Parece, ainda, importante analisar o modo como se combinam as diferentes dimensões do comportamento parental. O controlo parental insere-se num determinado clima emocional que influencia o modo como esta dimensão vai ser entendida pela criança e como vai influenciar o seu comportamento (Baumrind, 1991; Darling & Steinberg, 1993; McLoyd & Smith, 2002; Sentse et al., 2010; Towe-Goodman & Teti, 2008). Logo, o clima emocional onde ocorrem as práticas educativas parentais é a dimensão mais importante do estilo educativo parental, na medida em que o nível de envolvimento emocional do educador influencia o resultado desenvolvimental na criança (Dishion & McMahon, 1998; Herbert, 2004; Pereira et al., 2009; Towe-Goodman & Teti, 2008).

Os estudos que utilizam o EMBU-C têm destacado uma associação negativa entre a rejeição e o suporte emocional (Castro et al., 1993; Márquez-Caraveo, Hernández- Guzmán, Villalobos, Pérez-Barrón, & Reyes-Sandoval, 2007; Markus, Lidhout, Boer,

Hoogendijk, & Arrindell, 2003; Muris, Meesters, & van Brakel, 2003a; Nishikawa, Sundbom, & Hägglöf, 2010).
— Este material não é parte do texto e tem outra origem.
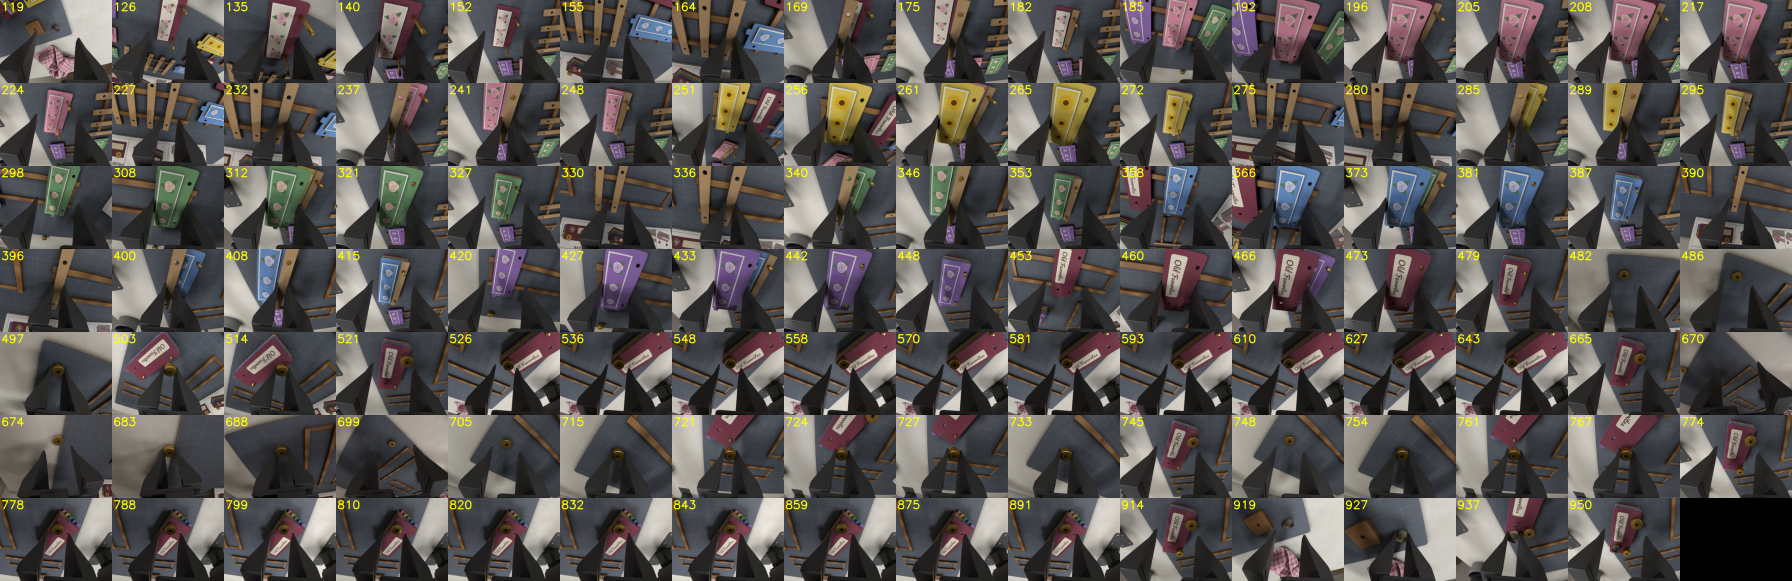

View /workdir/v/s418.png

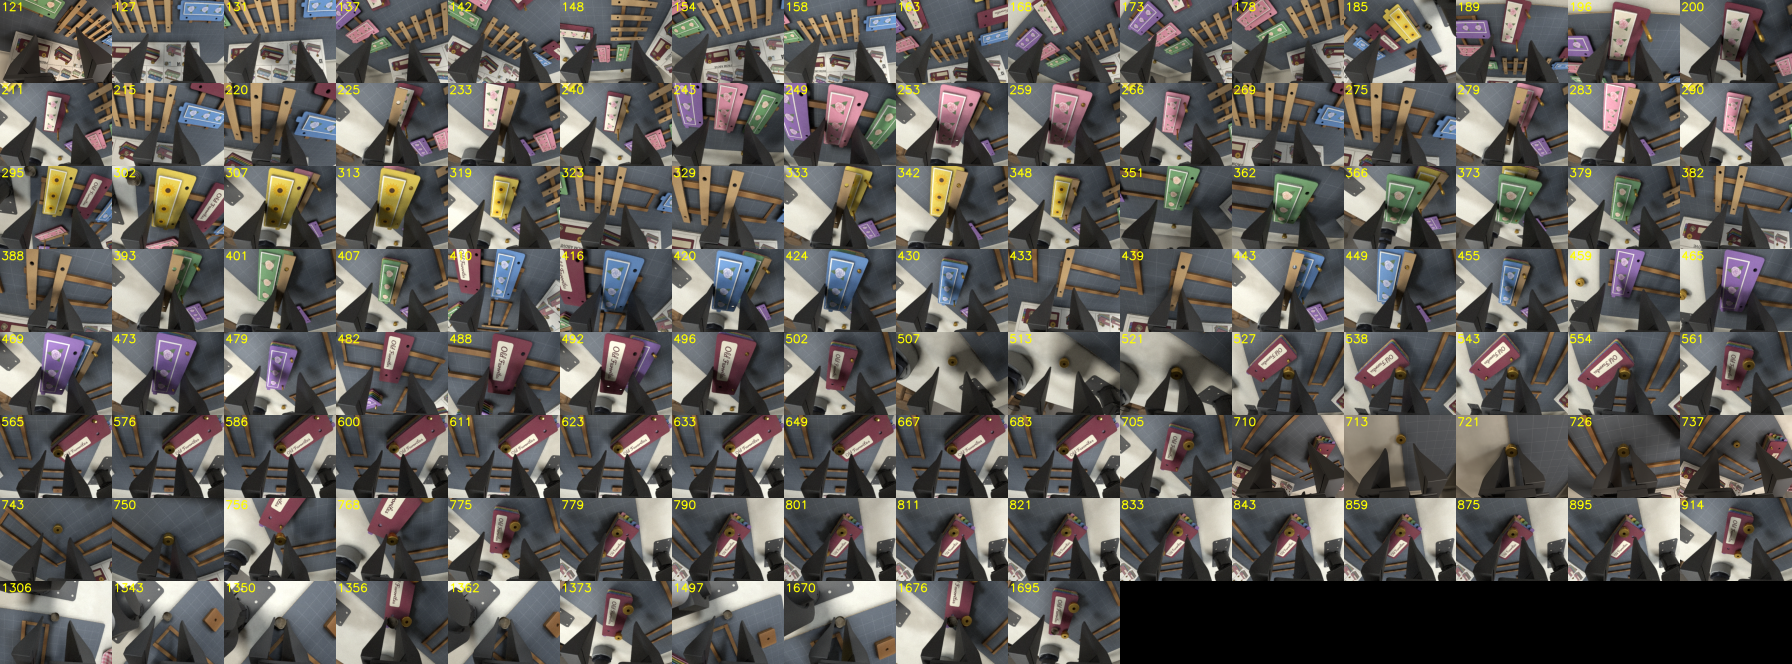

Refira-se o estudo de Mofrad et al. (2009) que relatou uma associação mais significativa do controlo parental com sintomas de ansiedade de

separação em crianças, em comparação com a rejeição parental e, interessantemente, a rejeição parental evidenciou o poder de modificar o efeito do controlo parental no ajustamento da criança.

Diversos estudos que recorreram ao EMBU-C referem ser comum em crianças mais pequenas, com idades entre os 9 e os 11 anos, haver uma associação moderada da tentativa de controlo com o suporte emocional (Canavarro & Pereira, 2007a; Castro et al., 1993; Grüner, Muris, & Merckelbach, 1999; Markus et al., 2003; Nishikawa et al., 2010), ainda que esta dimensão apresente por vezes, em simultâneo, associações com a rejeição parental (Canavarro & Pereira, 2007a; Castro et al., 1993; Markus et al., 2003; Nishikawa et al., 2010). Algumas destas investigações também indicam que existe uma menor associação entre o suporte emocional e o controlo materno, ao passo que níveis mais elevados de controlo paterno são interpretados pela criança como correspondendo a maior afecto. Por seu lado, Márquez-Caraveo et al. (2007) descrevem, numa amostra de adolescentes, que o envolvimento materno se correlaciona de modo positivo igualmente com o suporte emocional e com a tentativa de controlo.

Uma das maiores críticas endereçadas ao campo de estudo do comportamento parental é a atribuição de diferentes significados aos conceitos pelos diversos autores, a que se junta a não especificação das variáveis envolvidas, designadamente das dimensões aceitação/rejeição e controlo parental (Cruz, 2005; Grolnick & Gurland, 2002; Maccoby & Martin, 1983). Nesta linha, os estudos apoiam que, em particular, a dimensão controlo é um construto heterogéneo (Canavarro & Pereira, 2007a; Castro et al., 1993; Kuppens et al., 2009; Márquez-Caraveo et al., 2007; Markus et al., 2003).